The beautiful cream-coloured dove, with a black ring round its neck, is a native of Marocco and Terodant.
Curlews (Bukullel[109]).—These birds abound in various parts of West Barbary, and are so numerous at El Waladia, that one would imagine it was the roosting place for all the curlews on the earth; the peninsula which encompasses the large bay of water at this place, being rocky and uninhabited, is full of all kinds of them; it is a very delicious bird when the blood is not lost by the throat being cut.
Tibib.—The sparrow, denominated Zuzuh, is rare in most parts of Barbary; but the Tibib, which resembles it, is very common: this little bird visits the houses every morning, coming into the rooms undismayed. It is originally an inhabitant of Atlas, from whence it was brought by an English merchant[110] about twenty years since, to Mogodor, where the breed has continued to multiply ever since.
The Crested Lark is common also in this country.

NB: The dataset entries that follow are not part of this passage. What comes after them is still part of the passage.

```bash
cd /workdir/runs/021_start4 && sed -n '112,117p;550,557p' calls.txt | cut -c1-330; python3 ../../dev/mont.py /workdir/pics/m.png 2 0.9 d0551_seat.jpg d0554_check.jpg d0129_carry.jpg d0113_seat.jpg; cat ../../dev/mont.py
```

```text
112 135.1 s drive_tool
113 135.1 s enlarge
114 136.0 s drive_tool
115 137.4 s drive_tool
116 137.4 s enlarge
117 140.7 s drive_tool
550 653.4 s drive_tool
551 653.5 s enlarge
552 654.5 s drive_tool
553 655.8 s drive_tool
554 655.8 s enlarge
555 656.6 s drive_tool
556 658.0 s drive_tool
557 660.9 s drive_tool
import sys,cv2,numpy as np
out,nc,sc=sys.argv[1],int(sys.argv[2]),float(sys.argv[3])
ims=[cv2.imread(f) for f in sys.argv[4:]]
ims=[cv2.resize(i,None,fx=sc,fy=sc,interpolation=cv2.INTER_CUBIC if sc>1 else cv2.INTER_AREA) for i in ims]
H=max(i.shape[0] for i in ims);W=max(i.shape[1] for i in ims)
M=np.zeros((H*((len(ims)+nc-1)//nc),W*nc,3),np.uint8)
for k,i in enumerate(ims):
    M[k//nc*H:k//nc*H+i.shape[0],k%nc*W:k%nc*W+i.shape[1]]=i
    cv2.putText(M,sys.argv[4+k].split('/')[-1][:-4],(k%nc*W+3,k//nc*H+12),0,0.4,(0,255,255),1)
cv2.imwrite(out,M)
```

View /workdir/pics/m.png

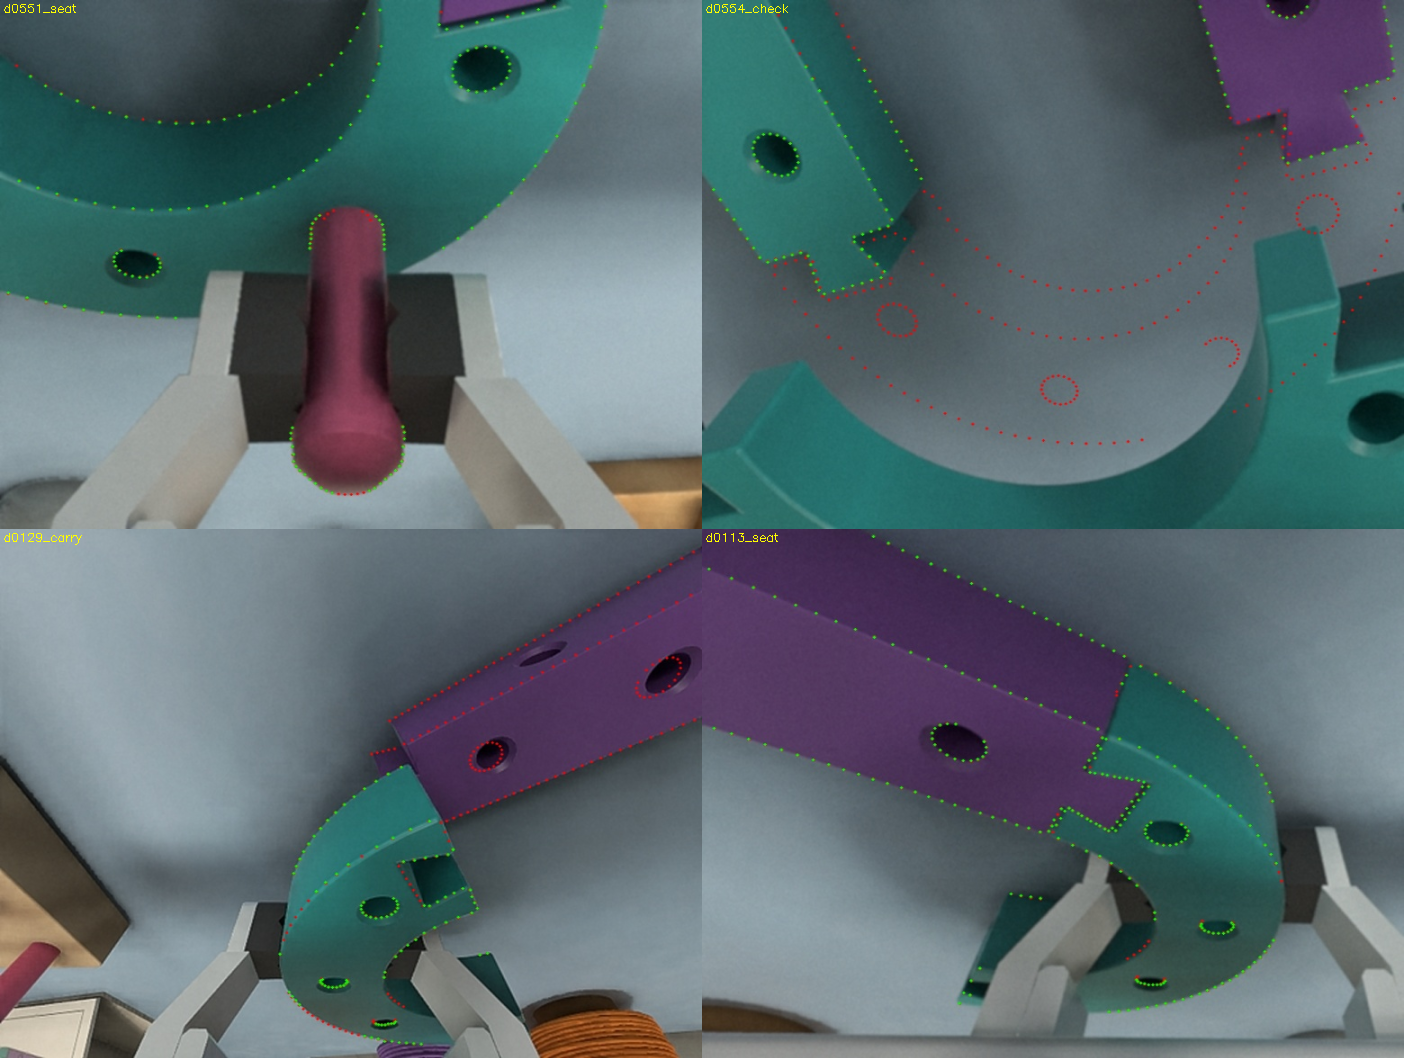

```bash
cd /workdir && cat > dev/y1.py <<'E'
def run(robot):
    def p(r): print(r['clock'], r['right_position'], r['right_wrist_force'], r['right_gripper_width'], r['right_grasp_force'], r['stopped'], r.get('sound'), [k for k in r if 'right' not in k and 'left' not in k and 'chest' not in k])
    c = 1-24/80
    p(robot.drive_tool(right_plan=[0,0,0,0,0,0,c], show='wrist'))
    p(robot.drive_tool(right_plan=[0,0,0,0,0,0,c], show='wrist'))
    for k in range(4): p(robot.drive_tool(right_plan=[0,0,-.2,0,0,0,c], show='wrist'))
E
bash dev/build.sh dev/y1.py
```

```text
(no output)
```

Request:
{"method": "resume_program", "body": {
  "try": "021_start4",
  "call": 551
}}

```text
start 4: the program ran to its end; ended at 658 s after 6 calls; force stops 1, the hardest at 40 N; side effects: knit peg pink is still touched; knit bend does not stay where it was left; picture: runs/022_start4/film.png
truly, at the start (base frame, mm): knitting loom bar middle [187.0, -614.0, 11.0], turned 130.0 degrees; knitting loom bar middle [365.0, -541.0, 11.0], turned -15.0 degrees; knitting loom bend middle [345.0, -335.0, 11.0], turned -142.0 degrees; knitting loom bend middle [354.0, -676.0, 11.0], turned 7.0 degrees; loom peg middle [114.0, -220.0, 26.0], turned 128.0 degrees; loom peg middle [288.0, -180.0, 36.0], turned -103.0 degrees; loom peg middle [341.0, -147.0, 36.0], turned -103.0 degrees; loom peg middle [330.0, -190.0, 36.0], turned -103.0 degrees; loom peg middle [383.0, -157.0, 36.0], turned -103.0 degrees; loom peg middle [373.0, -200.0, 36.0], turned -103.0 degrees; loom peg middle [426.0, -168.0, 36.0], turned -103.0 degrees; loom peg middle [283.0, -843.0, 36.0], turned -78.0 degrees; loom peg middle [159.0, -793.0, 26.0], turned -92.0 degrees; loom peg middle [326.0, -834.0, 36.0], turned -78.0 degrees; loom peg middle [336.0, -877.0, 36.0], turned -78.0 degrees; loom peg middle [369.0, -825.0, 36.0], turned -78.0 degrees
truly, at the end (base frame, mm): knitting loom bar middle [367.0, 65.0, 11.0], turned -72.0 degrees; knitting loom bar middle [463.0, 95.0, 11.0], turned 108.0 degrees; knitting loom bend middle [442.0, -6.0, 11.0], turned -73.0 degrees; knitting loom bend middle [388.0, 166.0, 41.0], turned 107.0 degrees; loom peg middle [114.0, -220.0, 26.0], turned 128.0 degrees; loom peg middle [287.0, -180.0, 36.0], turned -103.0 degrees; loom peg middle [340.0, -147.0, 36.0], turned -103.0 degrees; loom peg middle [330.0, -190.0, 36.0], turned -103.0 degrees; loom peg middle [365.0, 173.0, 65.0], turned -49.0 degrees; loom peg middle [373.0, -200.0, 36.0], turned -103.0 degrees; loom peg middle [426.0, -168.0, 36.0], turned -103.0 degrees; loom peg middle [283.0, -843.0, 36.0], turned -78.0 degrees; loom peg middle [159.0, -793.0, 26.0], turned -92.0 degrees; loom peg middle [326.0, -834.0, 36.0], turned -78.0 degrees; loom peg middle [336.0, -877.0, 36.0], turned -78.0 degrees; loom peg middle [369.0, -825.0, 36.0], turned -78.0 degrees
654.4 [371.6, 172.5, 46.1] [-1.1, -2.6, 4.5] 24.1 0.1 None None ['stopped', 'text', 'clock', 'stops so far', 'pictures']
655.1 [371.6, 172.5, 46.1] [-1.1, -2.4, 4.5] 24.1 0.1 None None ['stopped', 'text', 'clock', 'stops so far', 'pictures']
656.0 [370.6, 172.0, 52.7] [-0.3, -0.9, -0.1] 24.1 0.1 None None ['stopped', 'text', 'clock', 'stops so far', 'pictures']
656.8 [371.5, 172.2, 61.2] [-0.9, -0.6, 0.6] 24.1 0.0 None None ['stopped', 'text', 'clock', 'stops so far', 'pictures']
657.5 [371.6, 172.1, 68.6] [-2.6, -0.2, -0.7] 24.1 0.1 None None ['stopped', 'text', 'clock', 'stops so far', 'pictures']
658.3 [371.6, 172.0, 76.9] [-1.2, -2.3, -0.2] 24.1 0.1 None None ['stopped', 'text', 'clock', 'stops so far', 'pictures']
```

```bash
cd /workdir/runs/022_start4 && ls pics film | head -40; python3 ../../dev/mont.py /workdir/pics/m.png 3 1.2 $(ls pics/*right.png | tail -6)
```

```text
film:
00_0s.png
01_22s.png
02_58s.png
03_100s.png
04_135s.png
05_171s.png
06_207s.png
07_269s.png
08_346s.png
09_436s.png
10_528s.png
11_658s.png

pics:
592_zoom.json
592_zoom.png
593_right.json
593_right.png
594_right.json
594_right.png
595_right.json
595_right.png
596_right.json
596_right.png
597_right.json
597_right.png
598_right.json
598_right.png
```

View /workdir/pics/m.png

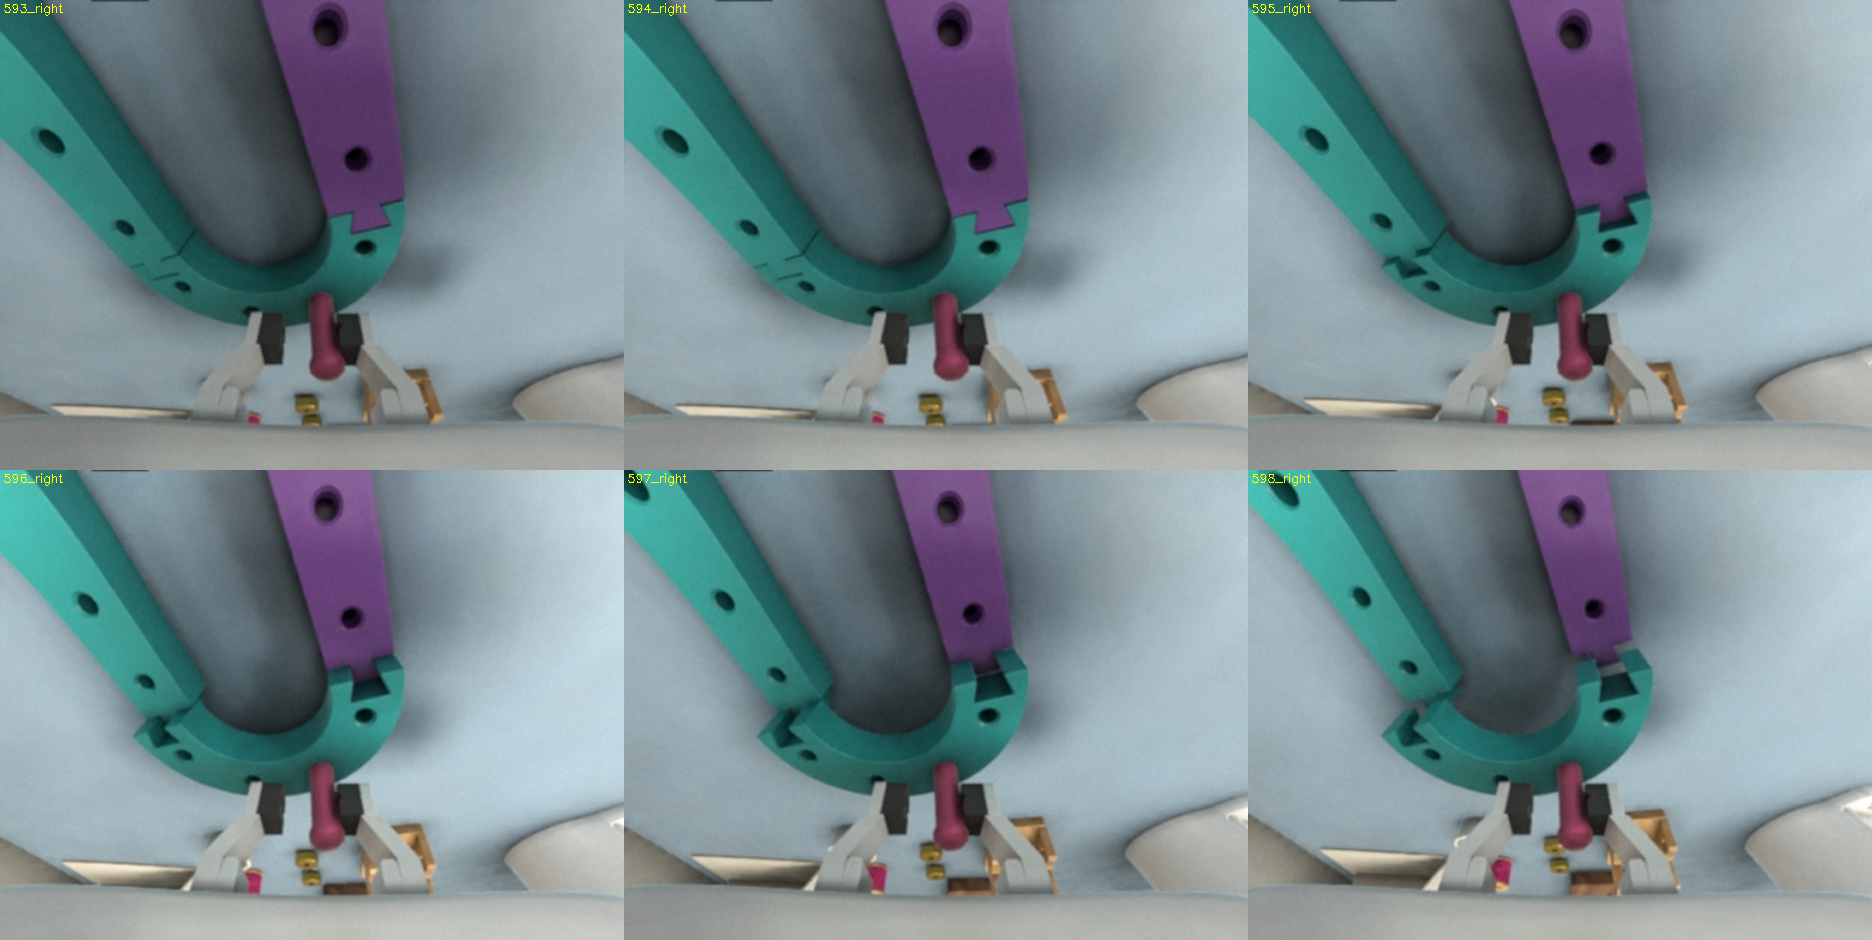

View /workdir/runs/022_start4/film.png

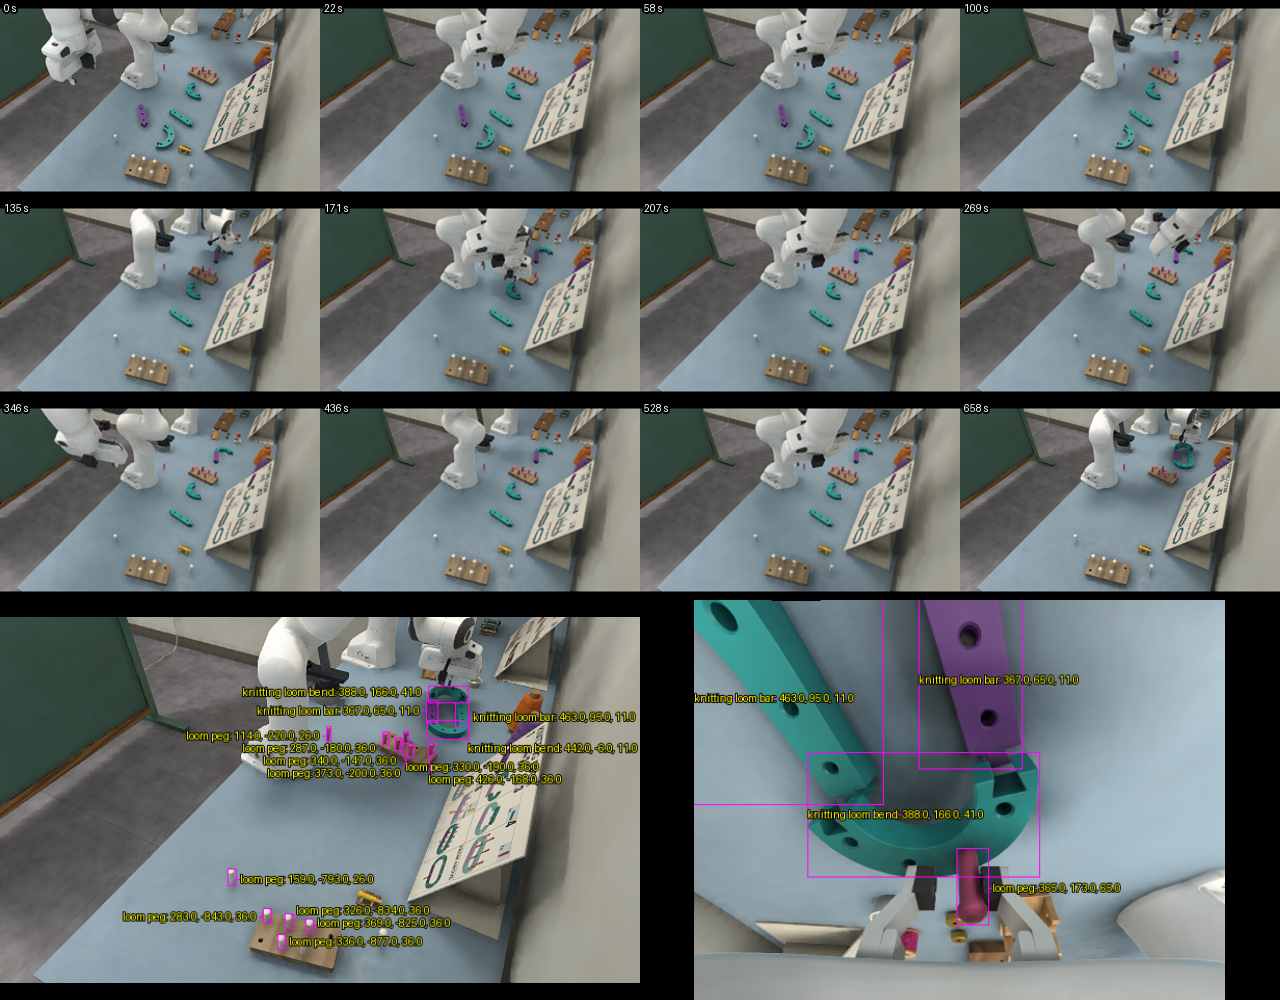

The Cuckoo, Deekuke, as it is called by the Arabs, is a gray bird, with large black spots, having much feather, and long wings, with a small and short body. They are esteemed a delicacy by the Arabs. I shot some one day for the purpose of tasting them, and found them extremely delicate, and not inferior to a partridge.
El Hage. This is a small cinereous coloured bird, and scarcely so large as the common blackbird; it lives upon beetles and other insects of a similar kind, which it never eats till they begin to putrify; it frequents thorny bushes, on the upper thorns of which it sticks the beetles, where remaining till they begin to decay, the Hage, in passing through the air is attracted by their scent, and feeds upon them. The argan tree is the favourite resort of this bird; on the top, or some conspicuous part of which, it is generally seen, and often alone, without its female. It is called El Hage, because it accompanies the caravans to Mecca;[111] it is therefore held to be a sacred bird; on this account it would be imprudent to shoot it in presence of any Mooselmin. As they destroy beetles and vermin, they are certainly entitled to the deference paid to them; and are canonized, perhaps, from having visited the tomb of Mohammed.
The Owl.—The owl of Africa (called Muka) is similar to that of Europe, having the eye of a bright yellow. The screech owl (called Saher) is an ominous bird, and is superstitiously thought to be the forerunner of evil.
FISH.
The same variety of fish that is found in the Mediterranean is caught on the shores of West and South Barbary. Of the fresh water fish,
Shebbel—is in most request; it is similar to our salmon, but neither so large nor so red in the flesh, though extremely rich and delicate. Immense quantities are caught in the rivers of Barbary, particularly in those of El Kos, Mamora, Tensift, and Suse: they are salted, or baked and preserved for the supply of Bled-el-jerrêde, and other places of the interior, even as far as Soudan; but the greatest consumption of the dried shebbel is in Bled-el-jerrêde, where the inhabitants live for the most part on dates, as these fish are accounted a corrective of any ill effects produced from eating immoderately of that fruit.